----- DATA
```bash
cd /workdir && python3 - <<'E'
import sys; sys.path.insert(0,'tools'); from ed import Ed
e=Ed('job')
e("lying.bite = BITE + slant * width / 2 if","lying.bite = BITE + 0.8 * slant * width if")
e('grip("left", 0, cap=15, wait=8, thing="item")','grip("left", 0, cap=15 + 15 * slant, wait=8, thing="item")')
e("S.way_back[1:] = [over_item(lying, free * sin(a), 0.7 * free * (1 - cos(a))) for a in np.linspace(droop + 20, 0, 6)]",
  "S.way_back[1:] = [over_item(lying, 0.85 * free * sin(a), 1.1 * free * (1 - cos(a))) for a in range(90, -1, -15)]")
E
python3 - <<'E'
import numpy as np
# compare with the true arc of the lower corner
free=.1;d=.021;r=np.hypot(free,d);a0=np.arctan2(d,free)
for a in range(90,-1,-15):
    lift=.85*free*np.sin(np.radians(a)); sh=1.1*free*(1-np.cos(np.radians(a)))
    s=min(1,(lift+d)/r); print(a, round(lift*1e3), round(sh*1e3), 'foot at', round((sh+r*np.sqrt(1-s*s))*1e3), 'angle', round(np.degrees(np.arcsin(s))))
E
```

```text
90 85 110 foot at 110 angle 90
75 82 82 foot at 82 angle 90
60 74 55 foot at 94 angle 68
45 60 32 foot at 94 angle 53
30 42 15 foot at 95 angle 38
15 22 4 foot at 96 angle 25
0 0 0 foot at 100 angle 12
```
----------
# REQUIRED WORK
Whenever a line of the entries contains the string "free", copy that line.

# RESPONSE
e("S.way_back[1:] = [over_item(lying, free * sin(a), 0.7 * free * (1 - cos(a))) for a in np.linspace(droop + 20, 0, 6)]",
  "S.way_back[1:] = [over_item(lying, 0.85 * free * sin(a), 1.1 * free * (1 - cos(a))) for a in range(90, -1, -15)]")
free=.1;d=.021;r=np.hypot(free,d);a0=np.arctan2(d,free)
    lift=.85*free*np.sin(np.radians(a)); sh=1.1*free*(1-np.cos(np.radians(a)))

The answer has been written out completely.